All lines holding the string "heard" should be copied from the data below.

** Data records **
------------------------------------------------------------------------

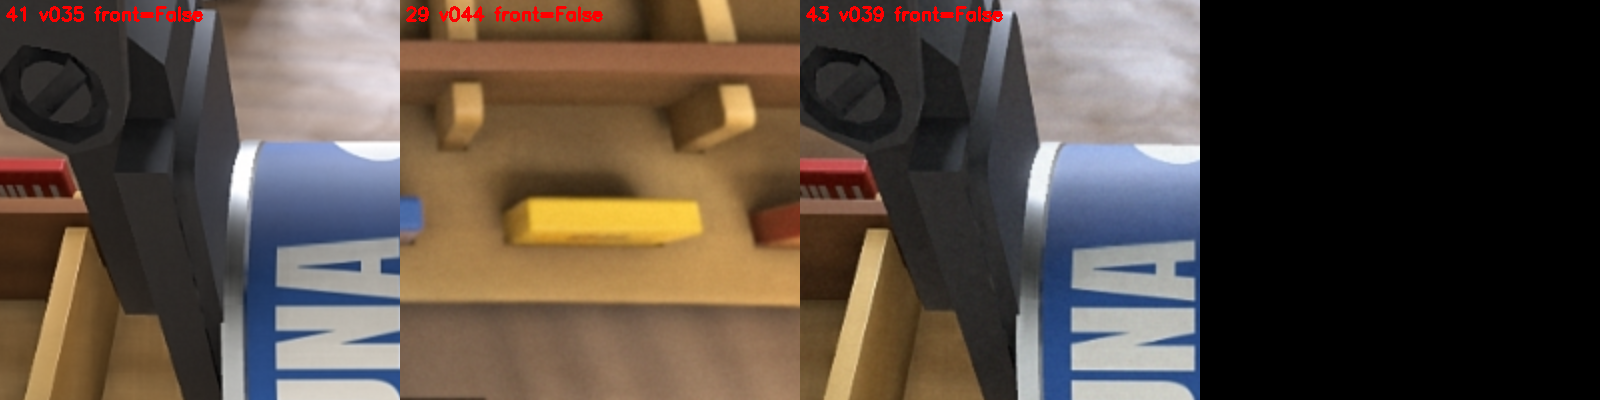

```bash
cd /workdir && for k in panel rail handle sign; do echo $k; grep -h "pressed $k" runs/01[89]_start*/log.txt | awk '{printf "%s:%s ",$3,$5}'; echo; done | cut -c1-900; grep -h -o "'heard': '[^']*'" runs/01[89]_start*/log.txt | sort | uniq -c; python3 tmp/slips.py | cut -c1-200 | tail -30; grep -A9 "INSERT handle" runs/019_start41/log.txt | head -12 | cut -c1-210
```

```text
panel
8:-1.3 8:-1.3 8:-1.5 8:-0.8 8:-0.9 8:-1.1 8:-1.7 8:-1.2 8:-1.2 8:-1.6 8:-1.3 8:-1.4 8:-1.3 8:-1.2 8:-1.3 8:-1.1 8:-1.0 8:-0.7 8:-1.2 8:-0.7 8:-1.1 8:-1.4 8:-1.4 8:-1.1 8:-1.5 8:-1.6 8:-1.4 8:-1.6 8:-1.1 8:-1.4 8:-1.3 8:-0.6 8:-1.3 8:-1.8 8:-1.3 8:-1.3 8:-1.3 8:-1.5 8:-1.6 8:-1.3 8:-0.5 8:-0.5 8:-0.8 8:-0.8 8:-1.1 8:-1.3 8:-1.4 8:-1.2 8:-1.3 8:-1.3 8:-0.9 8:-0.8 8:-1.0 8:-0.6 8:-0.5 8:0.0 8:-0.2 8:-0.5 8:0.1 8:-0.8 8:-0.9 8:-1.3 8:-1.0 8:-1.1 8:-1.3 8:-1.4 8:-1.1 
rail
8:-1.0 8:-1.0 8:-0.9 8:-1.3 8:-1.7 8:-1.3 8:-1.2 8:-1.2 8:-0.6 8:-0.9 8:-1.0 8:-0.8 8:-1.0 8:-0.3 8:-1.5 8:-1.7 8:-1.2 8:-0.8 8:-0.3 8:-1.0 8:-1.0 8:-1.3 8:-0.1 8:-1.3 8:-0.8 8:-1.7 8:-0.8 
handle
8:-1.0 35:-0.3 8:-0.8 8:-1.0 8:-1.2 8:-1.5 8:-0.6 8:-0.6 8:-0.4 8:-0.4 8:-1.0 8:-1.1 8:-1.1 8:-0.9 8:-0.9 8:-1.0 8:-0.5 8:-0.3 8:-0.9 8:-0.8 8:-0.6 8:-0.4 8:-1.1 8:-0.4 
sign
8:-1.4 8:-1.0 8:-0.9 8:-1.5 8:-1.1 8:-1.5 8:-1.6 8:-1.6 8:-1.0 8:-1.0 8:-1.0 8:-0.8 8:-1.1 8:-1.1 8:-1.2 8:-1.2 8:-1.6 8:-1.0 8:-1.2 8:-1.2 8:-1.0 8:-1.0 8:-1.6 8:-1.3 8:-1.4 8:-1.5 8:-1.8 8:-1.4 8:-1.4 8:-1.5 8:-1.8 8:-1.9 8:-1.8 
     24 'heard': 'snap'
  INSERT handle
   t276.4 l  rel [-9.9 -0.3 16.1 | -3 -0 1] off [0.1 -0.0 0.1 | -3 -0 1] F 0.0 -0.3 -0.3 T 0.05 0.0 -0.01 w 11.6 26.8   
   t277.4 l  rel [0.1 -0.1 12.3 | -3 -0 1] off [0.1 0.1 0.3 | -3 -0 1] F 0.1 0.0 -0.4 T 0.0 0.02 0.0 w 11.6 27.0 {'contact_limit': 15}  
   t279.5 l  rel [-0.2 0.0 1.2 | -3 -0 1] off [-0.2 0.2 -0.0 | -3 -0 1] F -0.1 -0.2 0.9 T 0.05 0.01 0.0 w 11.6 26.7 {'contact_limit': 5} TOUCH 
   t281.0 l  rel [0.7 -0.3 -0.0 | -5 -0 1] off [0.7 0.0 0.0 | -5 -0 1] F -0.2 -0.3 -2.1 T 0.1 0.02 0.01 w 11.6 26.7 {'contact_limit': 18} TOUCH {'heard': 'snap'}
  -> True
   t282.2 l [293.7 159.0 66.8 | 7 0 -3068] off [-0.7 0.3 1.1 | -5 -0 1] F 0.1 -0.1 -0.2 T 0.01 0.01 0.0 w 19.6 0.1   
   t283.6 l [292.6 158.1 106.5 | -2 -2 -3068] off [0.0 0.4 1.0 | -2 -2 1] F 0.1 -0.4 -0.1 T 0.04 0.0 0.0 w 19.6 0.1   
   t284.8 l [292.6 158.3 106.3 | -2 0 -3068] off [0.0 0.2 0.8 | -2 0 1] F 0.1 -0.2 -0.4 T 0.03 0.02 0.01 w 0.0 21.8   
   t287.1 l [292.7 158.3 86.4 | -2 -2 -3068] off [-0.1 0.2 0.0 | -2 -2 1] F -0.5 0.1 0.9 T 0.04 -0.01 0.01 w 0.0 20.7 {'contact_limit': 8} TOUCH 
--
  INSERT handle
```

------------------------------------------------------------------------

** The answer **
cd /workdir && for k in panel rail handle sign; do echo $k; grep -h "pressed $k" runs/01[89]_start*/log.txt | awk '{printf "%s:%s ",$3,$5}'; echo; done | cut -c1-900; grep -h -o "'heard': '[^']*'" runs/01[89]_start*/log.txt | sort | uniq -c; python3 tmp/slips.py | cut -c1-200 | tail -30; grep -A9 "INSERT handle" runs/019_start41/log.txt | head -12 | cut -c1-210
     24 'heard': 'snap'
   t281.0 l  rel [0.7 -0.3 -0.0 | -5 -0 1] off [0.7 0.0 0.0 | -5 -0 1] F -0.2 -0.3 -2.1 T 0.1 0.02 0.01 w 11.6 26.7 {'contact_limit': 18} TOUCH {'heard': 'snap'}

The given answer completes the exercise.